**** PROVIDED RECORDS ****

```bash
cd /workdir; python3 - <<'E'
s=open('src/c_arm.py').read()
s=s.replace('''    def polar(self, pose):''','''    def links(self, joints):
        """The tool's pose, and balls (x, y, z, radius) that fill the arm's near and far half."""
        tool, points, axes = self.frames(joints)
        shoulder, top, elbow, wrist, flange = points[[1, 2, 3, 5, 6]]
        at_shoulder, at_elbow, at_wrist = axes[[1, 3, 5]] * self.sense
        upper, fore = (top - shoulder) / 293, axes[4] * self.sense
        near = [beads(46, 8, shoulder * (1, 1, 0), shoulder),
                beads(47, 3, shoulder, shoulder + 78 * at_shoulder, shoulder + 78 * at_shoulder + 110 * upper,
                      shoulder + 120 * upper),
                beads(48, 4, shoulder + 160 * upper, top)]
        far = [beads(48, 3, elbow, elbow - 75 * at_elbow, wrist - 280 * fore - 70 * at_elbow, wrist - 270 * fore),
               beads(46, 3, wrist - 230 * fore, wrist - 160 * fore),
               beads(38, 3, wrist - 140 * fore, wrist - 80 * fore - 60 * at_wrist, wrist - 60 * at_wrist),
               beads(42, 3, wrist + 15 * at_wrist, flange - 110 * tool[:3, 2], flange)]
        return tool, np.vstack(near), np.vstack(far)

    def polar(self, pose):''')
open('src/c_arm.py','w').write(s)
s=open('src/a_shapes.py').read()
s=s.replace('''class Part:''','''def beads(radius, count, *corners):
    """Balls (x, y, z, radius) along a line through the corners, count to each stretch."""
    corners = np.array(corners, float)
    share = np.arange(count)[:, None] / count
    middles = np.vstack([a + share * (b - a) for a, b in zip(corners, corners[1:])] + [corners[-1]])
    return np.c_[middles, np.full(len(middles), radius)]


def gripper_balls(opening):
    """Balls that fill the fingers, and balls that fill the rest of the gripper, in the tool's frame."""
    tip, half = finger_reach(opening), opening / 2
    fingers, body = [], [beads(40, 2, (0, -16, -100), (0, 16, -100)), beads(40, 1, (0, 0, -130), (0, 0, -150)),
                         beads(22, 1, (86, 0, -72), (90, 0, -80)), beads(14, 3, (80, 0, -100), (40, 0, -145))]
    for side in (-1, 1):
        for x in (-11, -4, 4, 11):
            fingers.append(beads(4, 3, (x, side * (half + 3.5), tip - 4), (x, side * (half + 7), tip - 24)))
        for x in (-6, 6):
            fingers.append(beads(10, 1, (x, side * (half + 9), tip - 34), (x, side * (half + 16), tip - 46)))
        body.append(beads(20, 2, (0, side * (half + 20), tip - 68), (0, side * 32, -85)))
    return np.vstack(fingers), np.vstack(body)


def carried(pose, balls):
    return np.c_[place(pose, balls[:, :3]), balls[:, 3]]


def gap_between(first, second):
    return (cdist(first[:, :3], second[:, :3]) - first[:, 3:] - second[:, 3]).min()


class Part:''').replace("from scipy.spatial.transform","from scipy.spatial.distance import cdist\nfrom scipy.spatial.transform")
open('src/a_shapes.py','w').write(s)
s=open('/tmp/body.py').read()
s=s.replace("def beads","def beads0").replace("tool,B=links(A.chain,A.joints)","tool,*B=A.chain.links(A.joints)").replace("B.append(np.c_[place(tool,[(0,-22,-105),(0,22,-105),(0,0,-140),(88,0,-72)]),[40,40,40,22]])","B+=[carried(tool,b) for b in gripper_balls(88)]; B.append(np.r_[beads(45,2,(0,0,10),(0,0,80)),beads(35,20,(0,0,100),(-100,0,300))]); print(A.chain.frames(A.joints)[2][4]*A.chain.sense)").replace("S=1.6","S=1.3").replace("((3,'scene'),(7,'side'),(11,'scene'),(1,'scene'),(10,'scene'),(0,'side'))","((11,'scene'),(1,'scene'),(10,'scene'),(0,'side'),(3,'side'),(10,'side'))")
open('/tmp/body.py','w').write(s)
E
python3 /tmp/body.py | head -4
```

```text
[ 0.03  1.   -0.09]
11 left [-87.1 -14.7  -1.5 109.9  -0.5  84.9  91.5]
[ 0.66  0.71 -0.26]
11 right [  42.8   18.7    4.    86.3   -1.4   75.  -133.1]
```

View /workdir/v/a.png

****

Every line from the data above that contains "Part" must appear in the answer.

s=s.replace('''class Part:''','''def beads(radius, count, *corners):
class Part:''').replace("from scipy.spatial.transform","from scipy.spatial.distance import cdist\nfrom scipy.spatial.transform")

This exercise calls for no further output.